- Born: 1979 (age 46–47) Bat Yam, Israel
- Education: Harriton High School Central Montco Technical School Culinary Institute of America
- Occupations: Celebrity chef, restaurant owner
- Spouse: Emily Ostuw

= Alon Shaya =

Israeli-American celebrity chef

Alon Shaya (אלון שעיה; born 1979) is an Israeli-American celebrity chef and restaurant owner. He is the author of several cookbooks and the owner of a hospitality and restaurant consulting business, Pomegranate Hospitality.

== Early years and education ==
Shaya was born in Bat Yam, Israel and raised in Philadelphia, where he moved at the age of four. He attended Harriton High School and the Central Montco Technical School. He trained at the Culinary Institute of America.

== Career ==
Shaya began his culinary career as an intern at the Rio Hotel and Casino in Las Vegas. He also cooked in restaurants in St. Louis and Italy. He moved to New Orleans in 2001, and later opened his namesake restaurant there. He opened the Pomegranate Hospitality company in 2017 and two new restaurants, Saba in New Orleans and Safta in Denver. Shaya was fired from the Besh Restaurant Group in 2017 when initial sexual harassment allegations were being publicized by employees of the company against owners of the group. Shaya spoke out in the midst of the controversy in support of the employees and shared that his repeated requests for human resource management during his time with the group had gone unanswered. He sued Besh to remove his name from the eatery but lost that case in an out of court settlement in 2018.

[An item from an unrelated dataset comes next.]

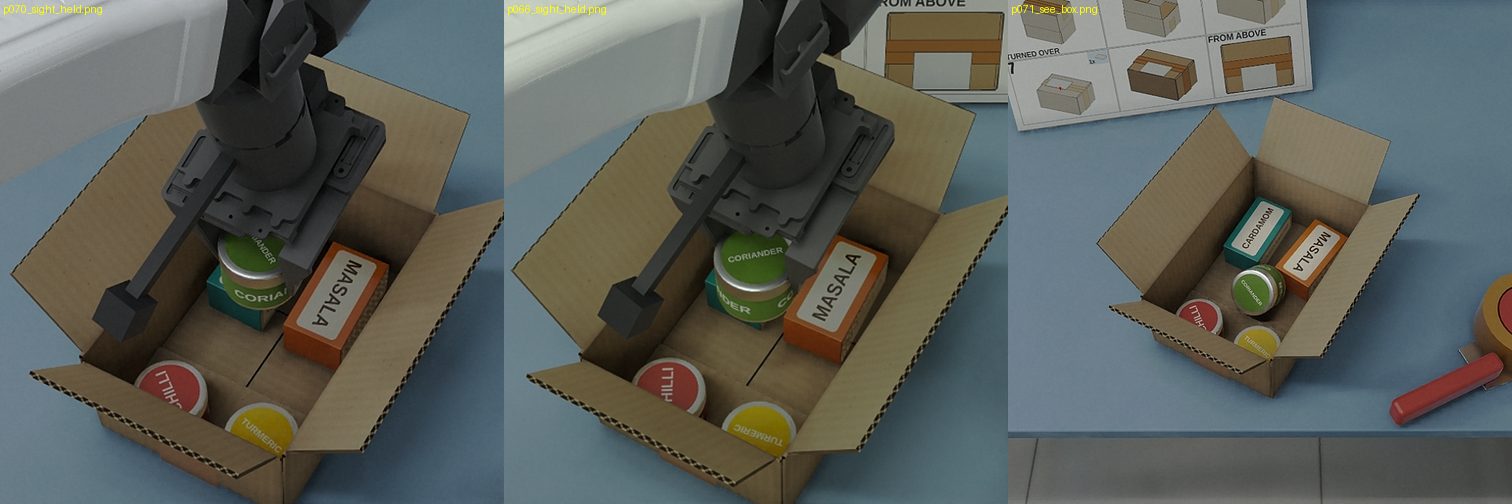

He was a judge on the 15th season of Top Chef.

In March 2018, Alon published his debut cookbook, "Shaya: An Odyssey of Food, My Journey Back to Israel" (Knopf). Part memoir and part cookbook.

Later in 2018, Saba opened in Uptown, New Orleans & Safta opened its doors in August 2018 in the River North neighborhood of Denver.

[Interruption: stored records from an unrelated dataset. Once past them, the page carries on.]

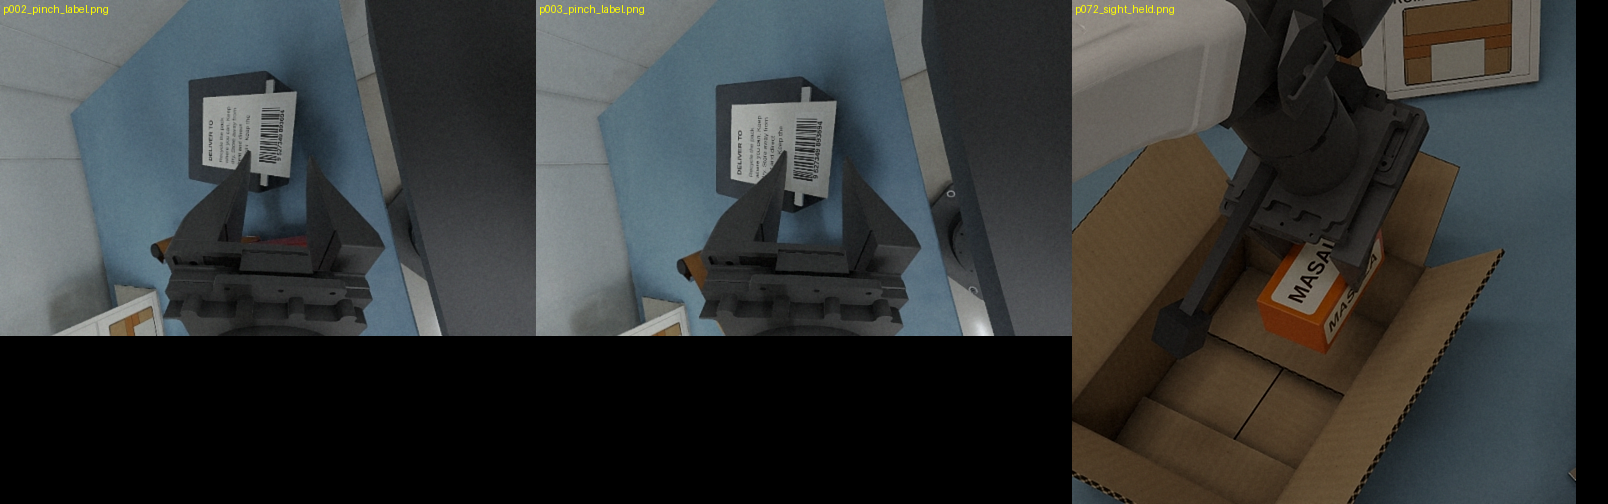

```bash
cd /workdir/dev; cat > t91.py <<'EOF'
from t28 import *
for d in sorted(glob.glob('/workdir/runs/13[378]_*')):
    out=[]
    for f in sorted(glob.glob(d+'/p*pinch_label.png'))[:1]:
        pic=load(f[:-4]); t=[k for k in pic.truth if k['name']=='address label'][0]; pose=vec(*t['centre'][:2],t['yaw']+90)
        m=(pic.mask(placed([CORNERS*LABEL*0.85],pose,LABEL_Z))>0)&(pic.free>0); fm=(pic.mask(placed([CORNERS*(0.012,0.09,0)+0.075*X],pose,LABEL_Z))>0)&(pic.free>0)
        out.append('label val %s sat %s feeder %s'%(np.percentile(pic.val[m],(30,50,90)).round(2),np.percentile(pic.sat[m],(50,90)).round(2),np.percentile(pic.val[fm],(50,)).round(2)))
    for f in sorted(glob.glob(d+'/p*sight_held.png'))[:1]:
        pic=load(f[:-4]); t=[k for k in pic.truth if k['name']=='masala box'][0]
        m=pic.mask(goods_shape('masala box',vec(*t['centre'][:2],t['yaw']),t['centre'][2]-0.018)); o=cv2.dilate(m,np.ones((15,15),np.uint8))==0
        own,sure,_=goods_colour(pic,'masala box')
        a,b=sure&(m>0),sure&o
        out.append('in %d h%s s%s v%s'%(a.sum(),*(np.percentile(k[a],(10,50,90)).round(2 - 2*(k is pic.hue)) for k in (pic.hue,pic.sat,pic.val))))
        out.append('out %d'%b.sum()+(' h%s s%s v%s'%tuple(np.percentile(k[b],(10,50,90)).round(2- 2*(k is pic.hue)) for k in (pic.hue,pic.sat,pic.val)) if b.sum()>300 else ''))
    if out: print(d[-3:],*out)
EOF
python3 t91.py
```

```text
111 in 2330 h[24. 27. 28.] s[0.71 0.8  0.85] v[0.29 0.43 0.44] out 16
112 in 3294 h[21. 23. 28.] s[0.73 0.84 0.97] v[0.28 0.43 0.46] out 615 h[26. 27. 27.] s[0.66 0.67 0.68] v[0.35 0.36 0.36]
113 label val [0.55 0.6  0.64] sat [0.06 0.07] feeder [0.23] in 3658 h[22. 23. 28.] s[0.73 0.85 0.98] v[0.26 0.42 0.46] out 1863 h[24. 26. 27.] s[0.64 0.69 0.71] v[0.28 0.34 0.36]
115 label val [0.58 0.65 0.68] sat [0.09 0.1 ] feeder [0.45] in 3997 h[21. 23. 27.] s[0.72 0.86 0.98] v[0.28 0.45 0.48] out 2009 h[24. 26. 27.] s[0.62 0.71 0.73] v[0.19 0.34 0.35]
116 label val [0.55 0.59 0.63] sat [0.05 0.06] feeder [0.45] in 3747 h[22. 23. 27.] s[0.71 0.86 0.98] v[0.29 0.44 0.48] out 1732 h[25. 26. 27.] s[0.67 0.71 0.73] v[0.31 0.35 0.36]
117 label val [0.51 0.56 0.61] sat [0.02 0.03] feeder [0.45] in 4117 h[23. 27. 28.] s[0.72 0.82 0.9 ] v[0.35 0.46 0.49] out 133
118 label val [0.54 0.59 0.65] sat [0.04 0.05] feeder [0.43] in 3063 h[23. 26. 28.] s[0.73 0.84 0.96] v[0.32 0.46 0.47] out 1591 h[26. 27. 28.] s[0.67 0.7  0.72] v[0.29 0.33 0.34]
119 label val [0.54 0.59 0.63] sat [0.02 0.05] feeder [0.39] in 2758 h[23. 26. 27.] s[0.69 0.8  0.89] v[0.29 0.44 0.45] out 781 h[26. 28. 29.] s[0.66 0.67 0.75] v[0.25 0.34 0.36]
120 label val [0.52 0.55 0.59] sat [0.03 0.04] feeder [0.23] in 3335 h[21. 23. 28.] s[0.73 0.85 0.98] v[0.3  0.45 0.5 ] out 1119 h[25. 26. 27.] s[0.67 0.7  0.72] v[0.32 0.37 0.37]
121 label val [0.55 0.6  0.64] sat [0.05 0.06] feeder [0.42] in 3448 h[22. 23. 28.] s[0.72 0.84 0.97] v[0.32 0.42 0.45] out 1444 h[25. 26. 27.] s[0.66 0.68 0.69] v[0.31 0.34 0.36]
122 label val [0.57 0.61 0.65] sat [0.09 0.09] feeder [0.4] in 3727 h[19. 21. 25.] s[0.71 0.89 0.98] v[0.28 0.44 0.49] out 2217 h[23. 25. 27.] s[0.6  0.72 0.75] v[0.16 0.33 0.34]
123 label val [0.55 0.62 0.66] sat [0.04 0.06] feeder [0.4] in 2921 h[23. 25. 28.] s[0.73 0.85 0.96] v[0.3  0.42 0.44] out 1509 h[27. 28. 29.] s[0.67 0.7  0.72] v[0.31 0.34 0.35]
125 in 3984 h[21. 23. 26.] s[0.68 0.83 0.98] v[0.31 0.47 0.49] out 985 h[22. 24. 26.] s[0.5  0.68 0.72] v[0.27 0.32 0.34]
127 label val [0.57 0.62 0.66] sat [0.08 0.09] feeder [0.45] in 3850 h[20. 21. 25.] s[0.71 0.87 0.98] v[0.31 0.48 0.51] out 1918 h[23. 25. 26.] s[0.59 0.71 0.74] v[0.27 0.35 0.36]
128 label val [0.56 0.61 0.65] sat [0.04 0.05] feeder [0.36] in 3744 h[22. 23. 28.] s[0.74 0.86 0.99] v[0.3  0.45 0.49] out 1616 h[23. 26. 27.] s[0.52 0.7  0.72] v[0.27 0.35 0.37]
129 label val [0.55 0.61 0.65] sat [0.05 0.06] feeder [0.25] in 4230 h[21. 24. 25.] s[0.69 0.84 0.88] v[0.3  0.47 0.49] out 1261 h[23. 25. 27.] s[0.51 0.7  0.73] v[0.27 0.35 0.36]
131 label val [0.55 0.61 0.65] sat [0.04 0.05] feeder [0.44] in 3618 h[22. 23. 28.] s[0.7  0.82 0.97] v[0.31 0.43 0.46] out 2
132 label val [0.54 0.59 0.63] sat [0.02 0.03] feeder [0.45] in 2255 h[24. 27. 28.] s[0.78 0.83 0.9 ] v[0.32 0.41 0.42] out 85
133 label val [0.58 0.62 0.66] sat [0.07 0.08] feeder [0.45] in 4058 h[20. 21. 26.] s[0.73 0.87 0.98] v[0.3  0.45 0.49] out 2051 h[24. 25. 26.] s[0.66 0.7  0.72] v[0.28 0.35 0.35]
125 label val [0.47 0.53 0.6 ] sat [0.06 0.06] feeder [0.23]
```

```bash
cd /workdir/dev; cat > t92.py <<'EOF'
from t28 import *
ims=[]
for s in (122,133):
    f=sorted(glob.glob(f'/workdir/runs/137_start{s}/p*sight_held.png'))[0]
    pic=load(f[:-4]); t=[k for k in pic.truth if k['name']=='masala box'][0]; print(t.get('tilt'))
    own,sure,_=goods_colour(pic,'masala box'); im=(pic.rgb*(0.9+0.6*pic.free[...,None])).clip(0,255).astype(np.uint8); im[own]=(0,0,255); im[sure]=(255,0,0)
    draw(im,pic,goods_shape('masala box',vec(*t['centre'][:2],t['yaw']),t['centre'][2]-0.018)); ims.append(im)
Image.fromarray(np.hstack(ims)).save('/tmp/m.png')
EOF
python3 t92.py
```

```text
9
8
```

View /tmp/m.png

In 2019 he took chefs from his restaurants to Israel on a culinary tour so they could incorporate those tastes and flavors in the American establishments. He also participated in Galileat, a food workshop in Galilee.

In 2020 he presented at a Blackberry Farm event. He is a brand ambassador for Camellia Brand.

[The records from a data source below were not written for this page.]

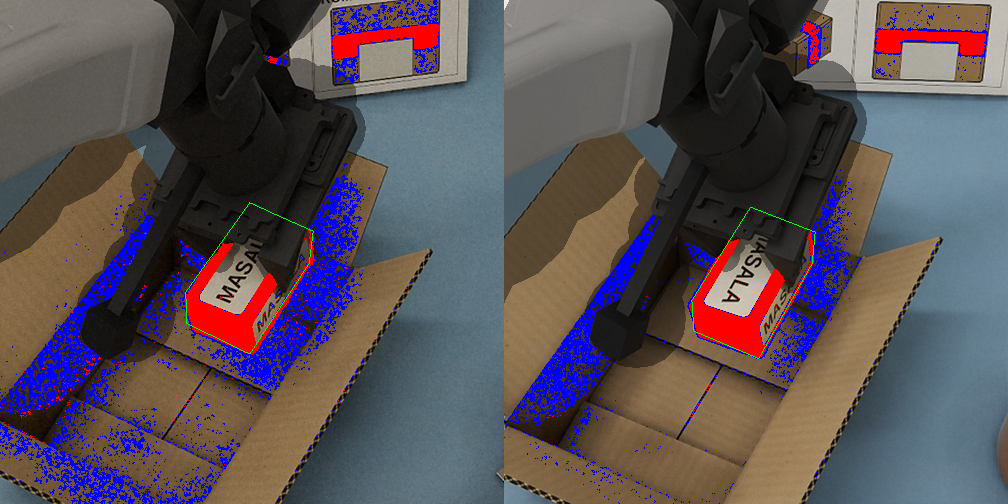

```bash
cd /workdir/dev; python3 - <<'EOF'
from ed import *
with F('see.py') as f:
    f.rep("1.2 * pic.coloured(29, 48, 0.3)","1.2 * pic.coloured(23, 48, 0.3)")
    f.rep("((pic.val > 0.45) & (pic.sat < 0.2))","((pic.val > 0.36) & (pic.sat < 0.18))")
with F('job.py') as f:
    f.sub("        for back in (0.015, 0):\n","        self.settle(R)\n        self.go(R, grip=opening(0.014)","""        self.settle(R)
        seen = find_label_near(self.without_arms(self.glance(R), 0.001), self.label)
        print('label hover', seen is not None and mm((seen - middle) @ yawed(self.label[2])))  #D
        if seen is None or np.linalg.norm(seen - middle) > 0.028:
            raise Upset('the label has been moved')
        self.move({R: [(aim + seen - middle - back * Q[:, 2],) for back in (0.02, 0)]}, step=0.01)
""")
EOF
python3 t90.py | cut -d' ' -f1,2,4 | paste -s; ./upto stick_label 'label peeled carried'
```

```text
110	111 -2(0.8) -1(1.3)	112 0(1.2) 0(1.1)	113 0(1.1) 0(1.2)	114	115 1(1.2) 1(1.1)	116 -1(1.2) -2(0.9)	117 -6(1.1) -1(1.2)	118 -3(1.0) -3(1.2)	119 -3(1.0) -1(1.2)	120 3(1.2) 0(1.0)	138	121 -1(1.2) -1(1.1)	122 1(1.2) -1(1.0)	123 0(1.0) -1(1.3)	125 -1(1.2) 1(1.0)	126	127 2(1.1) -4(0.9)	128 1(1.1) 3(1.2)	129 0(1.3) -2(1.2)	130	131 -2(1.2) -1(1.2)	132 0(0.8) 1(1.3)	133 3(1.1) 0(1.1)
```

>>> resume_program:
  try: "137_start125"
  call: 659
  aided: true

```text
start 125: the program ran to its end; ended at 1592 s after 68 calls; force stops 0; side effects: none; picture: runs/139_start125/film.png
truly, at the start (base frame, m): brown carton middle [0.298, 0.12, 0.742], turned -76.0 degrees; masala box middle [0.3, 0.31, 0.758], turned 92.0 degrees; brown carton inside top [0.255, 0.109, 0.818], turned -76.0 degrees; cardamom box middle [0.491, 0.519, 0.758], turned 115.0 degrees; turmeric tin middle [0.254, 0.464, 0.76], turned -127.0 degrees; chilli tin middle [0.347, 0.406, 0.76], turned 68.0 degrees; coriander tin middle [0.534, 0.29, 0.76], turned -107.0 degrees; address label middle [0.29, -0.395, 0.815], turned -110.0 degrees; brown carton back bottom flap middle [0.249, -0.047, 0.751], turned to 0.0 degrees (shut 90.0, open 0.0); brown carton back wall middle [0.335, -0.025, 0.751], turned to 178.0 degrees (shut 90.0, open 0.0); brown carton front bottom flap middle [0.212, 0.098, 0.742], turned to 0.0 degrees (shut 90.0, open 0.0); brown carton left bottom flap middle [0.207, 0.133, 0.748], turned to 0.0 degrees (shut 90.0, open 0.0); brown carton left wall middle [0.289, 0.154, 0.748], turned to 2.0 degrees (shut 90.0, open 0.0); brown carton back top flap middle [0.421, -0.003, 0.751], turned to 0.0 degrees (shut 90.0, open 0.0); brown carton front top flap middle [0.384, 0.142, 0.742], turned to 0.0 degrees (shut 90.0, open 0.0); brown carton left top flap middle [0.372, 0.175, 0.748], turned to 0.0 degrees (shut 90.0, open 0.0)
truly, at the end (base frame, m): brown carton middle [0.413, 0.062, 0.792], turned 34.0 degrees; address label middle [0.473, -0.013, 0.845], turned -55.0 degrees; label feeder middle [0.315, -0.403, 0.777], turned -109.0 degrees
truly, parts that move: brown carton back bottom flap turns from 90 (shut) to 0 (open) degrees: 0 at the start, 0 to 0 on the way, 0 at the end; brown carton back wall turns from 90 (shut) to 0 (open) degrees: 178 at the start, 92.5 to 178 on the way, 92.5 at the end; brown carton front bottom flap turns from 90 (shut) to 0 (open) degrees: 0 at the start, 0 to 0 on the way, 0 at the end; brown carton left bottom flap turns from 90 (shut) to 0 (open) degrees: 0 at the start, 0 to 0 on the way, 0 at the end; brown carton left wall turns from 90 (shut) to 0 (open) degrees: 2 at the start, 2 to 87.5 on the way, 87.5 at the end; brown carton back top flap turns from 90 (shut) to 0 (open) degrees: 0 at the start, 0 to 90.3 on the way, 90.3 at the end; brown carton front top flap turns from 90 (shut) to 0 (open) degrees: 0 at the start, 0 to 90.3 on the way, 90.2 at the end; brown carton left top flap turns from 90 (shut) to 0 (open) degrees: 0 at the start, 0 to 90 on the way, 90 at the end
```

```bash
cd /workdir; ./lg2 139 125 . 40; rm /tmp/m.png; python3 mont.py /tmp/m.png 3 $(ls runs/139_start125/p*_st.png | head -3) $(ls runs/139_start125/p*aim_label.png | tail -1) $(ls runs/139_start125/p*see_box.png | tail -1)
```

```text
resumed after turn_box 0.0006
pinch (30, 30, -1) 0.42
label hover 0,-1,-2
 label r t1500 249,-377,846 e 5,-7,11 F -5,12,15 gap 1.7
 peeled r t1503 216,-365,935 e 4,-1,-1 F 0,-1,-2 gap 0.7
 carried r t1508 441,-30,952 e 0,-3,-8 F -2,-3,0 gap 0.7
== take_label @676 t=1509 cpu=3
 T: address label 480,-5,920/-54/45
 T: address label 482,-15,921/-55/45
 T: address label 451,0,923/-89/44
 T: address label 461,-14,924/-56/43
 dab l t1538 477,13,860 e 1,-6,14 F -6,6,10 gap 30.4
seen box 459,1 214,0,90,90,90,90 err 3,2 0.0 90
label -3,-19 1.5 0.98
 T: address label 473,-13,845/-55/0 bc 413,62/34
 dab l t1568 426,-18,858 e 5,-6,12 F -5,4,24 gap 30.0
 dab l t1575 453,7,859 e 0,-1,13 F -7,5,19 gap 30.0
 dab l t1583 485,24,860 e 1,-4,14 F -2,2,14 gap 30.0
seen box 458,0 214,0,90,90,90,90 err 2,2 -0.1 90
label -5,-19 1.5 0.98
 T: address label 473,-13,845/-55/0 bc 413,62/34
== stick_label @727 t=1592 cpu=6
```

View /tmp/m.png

In mid 2021, Pomegranate Hospitality and the Four Season Hotel & Private Residences New Orleans will open the hotel’s signature restaurant and lobby bar. The restaurant, Miss River, will represent Alon & Emily’s love letter to Louisiana.

In 2024, Shaya opened Safta 1964 at the Wynn hotel and casino on the Las Vegas Strip.

== Awards ==
In 2010, Shaya was named one of Esquire Magazine’s “Chefs to Watch”  and in 2012 he was named Chef of the Year by Eater New Orleans.

He listed as one of the “50 People Who are Changing the South” by Southern Living Magazine in 2015. He was also listed as one of the “50 Most Influential Jews in America” by the Forward.

He was nominated for five James Beard Awards and won two:

- 2015: James Beard Award for Best Chef, based on his cooking as the executive chef at Domenica

He won the “Youth Advocate Award” from Liberty's Kitchen, and was honored by InspireNOLA Schools for his work with Edna Karr Charter High School.

== Publications ==
He has contributed to KITCHN magazine. In 2018 he published Shaya: An Odyssey of Food, My Journey Back to Israel (Knopf).

== Philanthropy ==
In 2016, Shaya partnered with his high school home economics teacher, Donna Barnett, to form the Shaya Barnett Foundation, which brings culinary education to high schools.

During the COVID-19 pandemic, Shaya turned his closed restaurants into soup kitchens offering free meals to furloughed hospitality-industry workers. He also partnered with chef Edward Lee in founding the Restaurant Worker Relief program.

He is a chef fundraiser for No Kid Hungry, Alex’s Lemonade Stand, and DC Central Kitchen/Martha’s Table.

== Personal ==
Shaya is married to Emily Ostuw, and lives in New Orleans.